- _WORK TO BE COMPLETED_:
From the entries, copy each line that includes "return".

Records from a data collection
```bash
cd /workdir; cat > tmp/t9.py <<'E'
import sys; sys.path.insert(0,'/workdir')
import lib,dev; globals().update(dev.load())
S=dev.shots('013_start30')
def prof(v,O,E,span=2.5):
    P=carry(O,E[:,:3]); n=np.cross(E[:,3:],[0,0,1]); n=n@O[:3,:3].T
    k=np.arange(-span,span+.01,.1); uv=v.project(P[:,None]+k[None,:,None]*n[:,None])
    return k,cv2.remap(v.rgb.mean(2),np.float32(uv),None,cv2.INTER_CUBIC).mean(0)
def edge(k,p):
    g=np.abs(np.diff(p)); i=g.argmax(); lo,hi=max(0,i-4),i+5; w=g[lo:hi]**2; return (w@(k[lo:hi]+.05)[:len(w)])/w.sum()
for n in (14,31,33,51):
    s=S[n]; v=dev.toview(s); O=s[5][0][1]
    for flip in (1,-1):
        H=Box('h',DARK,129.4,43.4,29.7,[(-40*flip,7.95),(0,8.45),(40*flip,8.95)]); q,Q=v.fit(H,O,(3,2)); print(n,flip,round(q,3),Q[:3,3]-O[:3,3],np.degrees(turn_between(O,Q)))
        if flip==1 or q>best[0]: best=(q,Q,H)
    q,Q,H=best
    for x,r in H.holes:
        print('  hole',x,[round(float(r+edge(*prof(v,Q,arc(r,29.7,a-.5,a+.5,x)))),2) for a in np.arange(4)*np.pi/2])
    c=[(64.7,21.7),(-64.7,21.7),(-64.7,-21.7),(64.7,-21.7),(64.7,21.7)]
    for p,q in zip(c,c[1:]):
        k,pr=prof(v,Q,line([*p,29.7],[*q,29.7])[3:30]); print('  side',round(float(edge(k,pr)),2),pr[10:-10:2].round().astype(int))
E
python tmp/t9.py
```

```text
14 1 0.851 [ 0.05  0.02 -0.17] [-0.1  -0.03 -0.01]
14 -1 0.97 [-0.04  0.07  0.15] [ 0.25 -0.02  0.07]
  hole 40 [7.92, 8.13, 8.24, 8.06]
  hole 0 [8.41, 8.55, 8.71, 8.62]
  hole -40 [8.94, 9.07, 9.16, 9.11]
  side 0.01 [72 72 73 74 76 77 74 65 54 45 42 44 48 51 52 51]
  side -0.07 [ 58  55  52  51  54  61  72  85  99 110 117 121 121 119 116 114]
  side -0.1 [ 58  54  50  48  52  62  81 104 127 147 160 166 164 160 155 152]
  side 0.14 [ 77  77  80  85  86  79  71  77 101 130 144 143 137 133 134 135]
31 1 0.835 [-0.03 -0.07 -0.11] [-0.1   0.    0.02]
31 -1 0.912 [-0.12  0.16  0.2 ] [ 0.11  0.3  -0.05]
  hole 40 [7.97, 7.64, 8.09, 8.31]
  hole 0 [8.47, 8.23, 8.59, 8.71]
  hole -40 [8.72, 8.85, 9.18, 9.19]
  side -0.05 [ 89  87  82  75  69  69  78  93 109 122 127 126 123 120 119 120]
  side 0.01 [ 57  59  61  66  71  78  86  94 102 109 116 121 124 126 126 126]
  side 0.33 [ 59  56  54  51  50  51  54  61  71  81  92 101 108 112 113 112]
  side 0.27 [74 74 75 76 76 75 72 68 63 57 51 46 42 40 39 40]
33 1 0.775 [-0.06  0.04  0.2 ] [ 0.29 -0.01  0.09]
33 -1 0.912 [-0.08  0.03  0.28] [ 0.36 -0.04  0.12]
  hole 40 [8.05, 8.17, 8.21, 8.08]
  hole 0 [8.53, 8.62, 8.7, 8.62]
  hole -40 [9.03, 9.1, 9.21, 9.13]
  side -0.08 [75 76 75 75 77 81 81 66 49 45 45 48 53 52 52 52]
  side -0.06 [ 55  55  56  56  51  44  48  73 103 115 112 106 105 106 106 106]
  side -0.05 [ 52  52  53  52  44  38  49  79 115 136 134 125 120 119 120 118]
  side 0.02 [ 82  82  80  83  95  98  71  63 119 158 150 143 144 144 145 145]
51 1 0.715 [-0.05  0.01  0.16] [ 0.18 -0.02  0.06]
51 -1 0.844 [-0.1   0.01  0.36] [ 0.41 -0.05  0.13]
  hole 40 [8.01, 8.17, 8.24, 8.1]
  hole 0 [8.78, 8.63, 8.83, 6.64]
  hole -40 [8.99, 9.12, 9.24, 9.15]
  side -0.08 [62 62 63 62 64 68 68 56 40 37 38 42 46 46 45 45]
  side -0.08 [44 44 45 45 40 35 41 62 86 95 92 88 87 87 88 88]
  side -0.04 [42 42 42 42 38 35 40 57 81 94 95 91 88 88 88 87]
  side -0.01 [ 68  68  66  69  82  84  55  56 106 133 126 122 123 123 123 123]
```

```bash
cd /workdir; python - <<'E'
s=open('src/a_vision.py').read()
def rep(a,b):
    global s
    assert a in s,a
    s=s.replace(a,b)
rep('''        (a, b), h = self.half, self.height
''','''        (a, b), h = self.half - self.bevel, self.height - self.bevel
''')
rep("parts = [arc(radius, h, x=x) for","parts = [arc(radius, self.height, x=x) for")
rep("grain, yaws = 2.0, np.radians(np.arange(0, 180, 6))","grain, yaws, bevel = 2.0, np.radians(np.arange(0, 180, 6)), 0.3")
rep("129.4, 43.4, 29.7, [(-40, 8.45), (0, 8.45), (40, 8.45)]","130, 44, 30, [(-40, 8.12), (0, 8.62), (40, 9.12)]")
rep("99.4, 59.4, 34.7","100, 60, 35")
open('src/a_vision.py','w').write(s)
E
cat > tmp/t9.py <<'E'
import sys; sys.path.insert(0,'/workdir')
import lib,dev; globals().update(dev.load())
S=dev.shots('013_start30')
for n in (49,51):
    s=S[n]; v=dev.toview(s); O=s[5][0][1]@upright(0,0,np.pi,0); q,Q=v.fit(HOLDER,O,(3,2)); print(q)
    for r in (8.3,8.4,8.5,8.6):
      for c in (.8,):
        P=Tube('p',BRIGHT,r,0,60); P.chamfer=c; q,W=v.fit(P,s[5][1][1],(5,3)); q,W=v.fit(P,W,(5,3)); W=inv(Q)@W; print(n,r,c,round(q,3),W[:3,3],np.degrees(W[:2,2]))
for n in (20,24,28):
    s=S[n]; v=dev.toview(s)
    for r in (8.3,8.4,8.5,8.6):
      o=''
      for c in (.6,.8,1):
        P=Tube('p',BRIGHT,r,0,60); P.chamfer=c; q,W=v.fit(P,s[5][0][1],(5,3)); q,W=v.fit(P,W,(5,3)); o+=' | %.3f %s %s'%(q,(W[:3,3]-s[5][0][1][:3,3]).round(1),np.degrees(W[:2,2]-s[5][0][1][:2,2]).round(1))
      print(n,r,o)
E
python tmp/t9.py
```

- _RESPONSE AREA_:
    return k,cv2.remap(v.rgb.mean(2),np.float32(uv),None,cv2.INTER_CUBIC).mean(0)
    g=np.abs(np.diff(p)); i=g.argmax(); lo,hi=max(0,i-4),i+5; w=g[lo:hi]**2; return (w@(k[lo:hi]+.05)[:len(w)])/w.sum()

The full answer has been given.